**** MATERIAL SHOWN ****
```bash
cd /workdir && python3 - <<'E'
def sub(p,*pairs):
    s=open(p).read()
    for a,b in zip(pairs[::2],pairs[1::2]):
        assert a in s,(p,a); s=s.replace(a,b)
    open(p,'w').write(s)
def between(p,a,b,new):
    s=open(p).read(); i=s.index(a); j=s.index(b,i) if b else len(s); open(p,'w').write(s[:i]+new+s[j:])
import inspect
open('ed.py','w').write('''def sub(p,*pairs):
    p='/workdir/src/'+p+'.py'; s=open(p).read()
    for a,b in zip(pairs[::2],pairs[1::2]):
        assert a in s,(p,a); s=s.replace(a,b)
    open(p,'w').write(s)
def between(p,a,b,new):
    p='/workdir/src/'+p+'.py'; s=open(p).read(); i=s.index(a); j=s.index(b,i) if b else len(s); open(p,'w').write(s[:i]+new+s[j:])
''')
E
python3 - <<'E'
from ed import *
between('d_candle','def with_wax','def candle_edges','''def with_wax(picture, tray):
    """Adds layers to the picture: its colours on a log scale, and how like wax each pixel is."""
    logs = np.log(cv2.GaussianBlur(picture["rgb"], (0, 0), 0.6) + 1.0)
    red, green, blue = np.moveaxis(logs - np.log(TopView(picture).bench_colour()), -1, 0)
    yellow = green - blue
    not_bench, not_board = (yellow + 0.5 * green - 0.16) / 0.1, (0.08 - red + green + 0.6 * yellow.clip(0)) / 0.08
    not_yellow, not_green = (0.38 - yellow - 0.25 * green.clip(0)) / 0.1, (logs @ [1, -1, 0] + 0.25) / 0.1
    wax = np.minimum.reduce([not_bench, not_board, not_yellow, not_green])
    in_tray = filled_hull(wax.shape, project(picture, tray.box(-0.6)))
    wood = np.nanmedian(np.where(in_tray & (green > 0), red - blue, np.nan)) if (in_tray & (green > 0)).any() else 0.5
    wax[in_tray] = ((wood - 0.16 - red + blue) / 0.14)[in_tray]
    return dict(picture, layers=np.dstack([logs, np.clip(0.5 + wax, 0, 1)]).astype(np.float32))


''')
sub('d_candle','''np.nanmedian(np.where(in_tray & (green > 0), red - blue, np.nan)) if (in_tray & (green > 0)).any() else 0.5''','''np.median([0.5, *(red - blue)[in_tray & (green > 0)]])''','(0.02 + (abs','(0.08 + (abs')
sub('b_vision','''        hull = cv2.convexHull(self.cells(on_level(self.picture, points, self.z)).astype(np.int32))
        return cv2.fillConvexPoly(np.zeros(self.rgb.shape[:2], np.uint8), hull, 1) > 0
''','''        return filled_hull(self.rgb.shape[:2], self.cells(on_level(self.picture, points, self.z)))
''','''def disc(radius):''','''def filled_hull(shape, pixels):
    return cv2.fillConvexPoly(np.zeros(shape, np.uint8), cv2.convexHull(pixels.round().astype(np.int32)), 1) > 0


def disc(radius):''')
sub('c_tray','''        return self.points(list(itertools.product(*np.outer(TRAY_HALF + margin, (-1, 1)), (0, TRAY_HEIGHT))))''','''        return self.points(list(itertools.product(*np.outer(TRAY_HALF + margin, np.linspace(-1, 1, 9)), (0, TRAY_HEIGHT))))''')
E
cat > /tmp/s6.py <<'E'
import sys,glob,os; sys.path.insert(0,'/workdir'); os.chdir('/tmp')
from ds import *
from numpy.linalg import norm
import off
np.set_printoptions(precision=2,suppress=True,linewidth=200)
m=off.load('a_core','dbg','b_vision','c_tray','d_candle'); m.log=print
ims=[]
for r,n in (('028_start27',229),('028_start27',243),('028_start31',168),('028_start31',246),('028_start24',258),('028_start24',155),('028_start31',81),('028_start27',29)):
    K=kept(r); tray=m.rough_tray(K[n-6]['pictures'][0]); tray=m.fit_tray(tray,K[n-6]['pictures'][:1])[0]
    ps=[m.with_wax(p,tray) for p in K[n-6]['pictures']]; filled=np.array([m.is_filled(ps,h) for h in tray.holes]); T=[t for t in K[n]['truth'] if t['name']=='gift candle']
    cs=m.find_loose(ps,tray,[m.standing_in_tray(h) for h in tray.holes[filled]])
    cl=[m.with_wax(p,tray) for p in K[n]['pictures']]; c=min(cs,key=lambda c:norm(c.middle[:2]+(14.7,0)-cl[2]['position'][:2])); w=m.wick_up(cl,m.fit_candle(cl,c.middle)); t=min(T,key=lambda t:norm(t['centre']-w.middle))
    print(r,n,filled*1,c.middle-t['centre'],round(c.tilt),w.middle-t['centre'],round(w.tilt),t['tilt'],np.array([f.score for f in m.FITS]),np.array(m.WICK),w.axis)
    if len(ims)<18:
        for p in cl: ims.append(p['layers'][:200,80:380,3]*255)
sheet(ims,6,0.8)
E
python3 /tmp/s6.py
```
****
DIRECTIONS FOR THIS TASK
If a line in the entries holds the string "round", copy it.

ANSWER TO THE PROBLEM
    return cv2.fillConvexPoly(np.zeros(shape, np.uint8), cv2.convexHull(pixels.round().astype(np.int32)), 1) > 0
    print(r,n,filled*1,c.middle-t['centre'],round(c.tilt),w.middle-t['centre'],round(w.tilt),t['tilt'],np.array([f.score for f in m.FITS]),np.array(m.WICK),w.axis)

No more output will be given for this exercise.